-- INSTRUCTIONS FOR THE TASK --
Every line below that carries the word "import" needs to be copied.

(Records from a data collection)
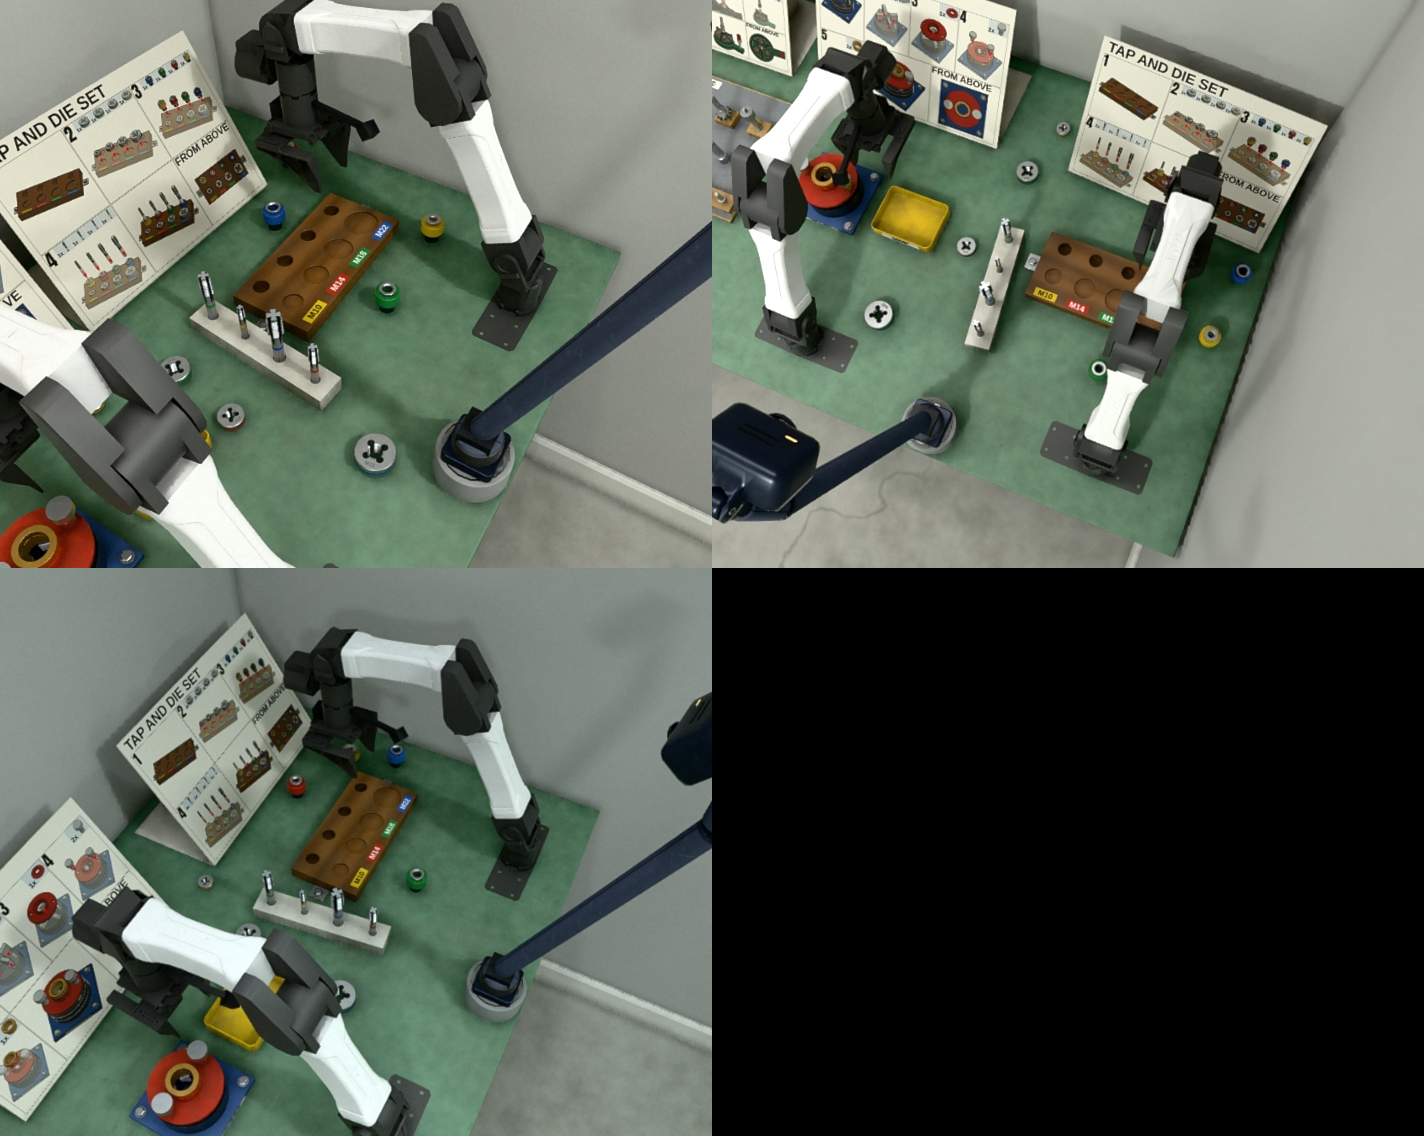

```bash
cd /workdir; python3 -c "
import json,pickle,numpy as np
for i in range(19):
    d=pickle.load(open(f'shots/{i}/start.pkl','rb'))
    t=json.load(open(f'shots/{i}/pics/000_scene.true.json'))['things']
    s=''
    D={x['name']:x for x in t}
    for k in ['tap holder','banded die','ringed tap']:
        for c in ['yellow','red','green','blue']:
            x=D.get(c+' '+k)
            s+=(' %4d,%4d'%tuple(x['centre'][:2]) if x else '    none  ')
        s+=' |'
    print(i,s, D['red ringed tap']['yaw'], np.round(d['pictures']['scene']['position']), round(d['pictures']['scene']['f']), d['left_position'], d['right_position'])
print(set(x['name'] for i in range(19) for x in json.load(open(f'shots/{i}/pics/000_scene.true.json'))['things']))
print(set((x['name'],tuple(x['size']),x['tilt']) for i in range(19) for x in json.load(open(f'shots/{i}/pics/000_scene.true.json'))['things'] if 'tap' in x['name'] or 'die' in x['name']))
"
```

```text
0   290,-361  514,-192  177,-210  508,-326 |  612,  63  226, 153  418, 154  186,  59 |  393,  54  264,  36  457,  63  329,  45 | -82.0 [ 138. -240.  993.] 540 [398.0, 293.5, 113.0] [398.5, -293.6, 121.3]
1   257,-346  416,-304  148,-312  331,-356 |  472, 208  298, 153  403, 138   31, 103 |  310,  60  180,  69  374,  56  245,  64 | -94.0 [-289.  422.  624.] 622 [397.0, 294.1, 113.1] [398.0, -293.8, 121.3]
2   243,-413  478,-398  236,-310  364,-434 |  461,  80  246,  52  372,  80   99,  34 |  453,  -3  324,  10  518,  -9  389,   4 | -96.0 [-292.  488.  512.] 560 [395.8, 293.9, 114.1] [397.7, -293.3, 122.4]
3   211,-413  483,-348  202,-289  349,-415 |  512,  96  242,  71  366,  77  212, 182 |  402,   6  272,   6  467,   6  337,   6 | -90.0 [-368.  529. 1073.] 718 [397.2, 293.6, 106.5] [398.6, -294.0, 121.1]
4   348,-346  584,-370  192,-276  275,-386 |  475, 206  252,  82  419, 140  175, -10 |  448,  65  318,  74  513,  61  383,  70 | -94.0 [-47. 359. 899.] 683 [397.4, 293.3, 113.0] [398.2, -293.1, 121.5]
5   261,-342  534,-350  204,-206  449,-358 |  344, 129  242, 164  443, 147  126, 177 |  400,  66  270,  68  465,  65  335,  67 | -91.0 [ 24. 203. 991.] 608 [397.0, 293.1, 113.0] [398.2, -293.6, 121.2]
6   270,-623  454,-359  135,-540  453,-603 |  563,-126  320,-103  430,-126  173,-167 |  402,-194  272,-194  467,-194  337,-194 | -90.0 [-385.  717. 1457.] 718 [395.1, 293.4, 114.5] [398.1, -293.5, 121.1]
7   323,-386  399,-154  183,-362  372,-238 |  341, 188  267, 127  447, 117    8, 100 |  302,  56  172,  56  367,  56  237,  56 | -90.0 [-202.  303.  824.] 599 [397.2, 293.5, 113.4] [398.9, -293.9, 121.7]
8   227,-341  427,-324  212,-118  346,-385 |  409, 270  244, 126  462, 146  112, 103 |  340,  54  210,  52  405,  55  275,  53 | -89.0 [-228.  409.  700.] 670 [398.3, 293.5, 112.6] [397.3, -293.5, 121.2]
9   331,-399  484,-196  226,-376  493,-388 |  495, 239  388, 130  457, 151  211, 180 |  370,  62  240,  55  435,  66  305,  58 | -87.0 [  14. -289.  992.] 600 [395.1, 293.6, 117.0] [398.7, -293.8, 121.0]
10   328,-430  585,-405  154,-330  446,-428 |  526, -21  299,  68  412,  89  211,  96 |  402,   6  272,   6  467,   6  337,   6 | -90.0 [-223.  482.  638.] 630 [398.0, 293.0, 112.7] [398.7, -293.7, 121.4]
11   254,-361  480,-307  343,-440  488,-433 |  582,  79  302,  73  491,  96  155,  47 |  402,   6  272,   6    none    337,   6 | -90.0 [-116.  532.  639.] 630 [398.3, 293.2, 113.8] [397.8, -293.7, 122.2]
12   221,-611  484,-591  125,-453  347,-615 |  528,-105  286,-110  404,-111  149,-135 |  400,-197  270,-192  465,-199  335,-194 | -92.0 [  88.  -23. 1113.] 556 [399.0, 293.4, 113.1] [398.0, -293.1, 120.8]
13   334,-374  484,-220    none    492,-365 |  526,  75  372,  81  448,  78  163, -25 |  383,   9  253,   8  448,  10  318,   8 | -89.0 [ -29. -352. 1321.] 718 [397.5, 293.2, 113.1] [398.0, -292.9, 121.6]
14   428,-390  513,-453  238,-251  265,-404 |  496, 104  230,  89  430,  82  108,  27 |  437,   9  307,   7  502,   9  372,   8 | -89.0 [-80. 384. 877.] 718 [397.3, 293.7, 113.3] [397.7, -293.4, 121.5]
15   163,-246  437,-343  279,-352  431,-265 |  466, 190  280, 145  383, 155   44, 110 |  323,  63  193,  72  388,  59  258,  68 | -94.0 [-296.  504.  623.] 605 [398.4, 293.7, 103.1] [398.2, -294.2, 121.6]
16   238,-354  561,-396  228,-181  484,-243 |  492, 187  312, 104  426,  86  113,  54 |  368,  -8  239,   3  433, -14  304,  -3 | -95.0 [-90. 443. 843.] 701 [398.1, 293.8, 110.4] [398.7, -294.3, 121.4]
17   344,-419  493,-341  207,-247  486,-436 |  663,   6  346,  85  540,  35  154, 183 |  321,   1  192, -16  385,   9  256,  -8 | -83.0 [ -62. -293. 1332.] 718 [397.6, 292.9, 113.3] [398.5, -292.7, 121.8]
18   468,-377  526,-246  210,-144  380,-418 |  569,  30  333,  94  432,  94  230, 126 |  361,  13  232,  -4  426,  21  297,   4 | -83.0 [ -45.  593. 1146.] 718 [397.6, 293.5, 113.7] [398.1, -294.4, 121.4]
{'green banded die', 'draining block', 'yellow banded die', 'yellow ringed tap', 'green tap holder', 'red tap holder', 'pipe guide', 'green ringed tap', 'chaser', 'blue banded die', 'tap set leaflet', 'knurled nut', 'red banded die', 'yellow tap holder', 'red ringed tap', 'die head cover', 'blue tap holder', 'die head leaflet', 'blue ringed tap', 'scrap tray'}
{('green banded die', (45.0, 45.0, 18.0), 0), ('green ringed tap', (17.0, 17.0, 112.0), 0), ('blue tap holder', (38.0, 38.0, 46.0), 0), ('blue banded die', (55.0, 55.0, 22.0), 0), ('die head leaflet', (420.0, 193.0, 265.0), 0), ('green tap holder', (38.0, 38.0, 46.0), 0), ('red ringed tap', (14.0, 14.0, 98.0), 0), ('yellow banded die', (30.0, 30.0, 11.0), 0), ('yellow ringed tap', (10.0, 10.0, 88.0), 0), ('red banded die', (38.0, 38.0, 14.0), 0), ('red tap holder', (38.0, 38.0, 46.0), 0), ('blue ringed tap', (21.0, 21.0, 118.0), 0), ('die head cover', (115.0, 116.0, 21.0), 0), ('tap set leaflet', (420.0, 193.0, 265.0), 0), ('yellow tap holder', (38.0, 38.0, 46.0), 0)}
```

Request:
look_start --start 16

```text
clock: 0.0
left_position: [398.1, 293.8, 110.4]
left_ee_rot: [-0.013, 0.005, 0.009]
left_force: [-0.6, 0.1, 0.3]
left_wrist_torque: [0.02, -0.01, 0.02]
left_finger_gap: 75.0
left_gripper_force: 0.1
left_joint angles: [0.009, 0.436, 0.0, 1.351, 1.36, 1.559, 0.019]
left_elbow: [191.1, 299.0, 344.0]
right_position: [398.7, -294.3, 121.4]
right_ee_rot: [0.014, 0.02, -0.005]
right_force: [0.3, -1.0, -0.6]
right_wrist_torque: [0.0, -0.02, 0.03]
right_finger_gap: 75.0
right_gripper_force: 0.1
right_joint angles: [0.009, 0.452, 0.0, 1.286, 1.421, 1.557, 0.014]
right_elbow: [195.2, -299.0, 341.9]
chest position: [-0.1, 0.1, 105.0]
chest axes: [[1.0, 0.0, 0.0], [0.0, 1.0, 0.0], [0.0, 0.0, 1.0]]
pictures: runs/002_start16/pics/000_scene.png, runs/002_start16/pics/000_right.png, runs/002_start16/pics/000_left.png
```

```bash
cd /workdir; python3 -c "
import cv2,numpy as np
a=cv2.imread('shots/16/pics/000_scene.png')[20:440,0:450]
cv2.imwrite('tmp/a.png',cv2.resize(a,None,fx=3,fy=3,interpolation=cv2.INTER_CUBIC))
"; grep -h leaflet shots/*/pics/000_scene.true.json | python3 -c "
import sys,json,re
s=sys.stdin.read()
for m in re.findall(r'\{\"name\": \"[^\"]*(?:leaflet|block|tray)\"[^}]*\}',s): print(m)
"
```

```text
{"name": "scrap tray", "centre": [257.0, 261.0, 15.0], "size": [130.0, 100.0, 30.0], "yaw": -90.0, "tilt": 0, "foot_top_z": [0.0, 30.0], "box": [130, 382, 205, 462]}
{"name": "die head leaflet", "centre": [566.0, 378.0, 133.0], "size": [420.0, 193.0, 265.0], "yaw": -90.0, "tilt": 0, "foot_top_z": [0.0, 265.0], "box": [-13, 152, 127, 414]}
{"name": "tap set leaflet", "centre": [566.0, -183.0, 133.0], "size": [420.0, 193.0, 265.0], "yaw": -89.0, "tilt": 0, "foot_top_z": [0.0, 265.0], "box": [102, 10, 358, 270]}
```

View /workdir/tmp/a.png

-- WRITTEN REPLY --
import json,pickle,numpy as np
import cv2,numpy as np
import sys,json,re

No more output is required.